Originally shared by Yonatan Zunger
On the heels of AlphaGo’s stunning victory over Lee Sedol, Demis Hassabis’ (founder of DeepMind) statements about his interest in music and assistance, and things like the pictures produced below by Ostagram, a site created using “Inceptionist” AI to combine images to form new ones, I’ve heard several people lament that artists will soon be obsolete as well. But I think that this misinterprets the nature of AI.
You can think of an art-generating AI as sitting along a spectrum from medium, to collaborator, to fellow artist. All of these are real things, but none of them have obviated the need for artists – rather, they’ve created new opportunities and new methods for art.

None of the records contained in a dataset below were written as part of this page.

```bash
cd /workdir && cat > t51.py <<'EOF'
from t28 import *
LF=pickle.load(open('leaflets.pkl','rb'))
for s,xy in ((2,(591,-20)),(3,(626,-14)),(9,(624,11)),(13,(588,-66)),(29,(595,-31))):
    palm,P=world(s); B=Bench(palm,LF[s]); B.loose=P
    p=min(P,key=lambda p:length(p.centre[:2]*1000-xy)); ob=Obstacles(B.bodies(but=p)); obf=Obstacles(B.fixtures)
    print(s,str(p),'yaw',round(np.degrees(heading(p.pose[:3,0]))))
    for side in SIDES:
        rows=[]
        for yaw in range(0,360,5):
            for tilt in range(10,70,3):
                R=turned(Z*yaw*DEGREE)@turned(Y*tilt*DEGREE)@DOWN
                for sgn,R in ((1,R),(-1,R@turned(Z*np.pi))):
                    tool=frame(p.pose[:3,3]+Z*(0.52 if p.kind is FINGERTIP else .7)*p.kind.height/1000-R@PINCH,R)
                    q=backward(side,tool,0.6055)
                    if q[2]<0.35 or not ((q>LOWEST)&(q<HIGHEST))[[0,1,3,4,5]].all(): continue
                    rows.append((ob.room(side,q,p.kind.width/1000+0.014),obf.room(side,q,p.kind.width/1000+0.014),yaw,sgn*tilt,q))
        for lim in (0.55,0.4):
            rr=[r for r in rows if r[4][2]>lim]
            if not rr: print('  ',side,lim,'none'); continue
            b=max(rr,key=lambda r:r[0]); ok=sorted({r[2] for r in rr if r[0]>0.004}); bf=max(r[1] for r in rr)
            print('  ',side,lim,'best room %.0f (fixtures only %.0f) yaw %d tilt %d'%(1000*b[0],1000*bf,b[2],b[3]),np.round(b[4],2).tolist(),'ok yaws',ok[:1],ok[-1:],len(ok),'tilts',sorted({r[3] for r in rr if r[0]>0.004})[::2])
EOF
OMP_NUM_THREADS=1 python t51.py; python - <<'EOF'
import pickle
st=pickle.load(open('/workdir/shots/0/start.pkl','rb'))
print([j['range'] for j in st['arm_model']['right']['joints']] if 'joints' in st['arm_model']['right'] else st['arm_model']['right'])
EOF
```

At one end of the spectrum, these AI tools are media: you can use them to perform unexpected but quasi-mechanical actions, eg using Ostagram’s system to combine two images you made or chose to form something new. (NB that this system takes the objects from one image and tries to render them in the style of the other; a rich source of ideas) Further along, the AI may be suggesting, responding to your choices, interacting with you – that is, working together to create a work that neither of you would have made on your own. And at another extreme, an AI may be making art entirely on its own.
All of these things have happened several times before. Photography did not obsolete painting, but it did have a profound influence on the visual arts, create new kinds of artist, and also created entirely different things like “photojournalists” and “selfies.” Photoshop, even with tremendously sophisticated filters, likewise didn’t obsolete photography. It was certainly used to create junk, but as people learned to use it as a scalpel instead of an axe, it became a critical part of many artists’ toolboxes.
I think this is applicable to many fields where the objective isn’t to create or do one specific thing, but to engage in a dialogue with others. When the interaction itself is the fundamental thing, there’s no sense in which the computer “replaces” it; instead, it participates.
From a business perspective, it’s a little more complicated, but again not trivial. One can think of AI artists as more artists on the market, and perhaps there will be AI-created products which replace things that people use artists for today. (Much like demand for oil portraiture plummeted with the rise of cameras) But the work of two artists is not a substitutable good in most cases. The work created by AIs will often differ from the work of humans not in technical possibility, but in the choice of what to create: an AI would not create the same thing as a human, not because either couldn’t, but because the human and the AI are trying to communicate two different things – just like two human artists.
So I, for one, am not afraid that art will vanish or become the domain of computers alone. Rather, I’m looking forward to the extraordinary ideas of the next few decades, from both human and artificially intelligent creators.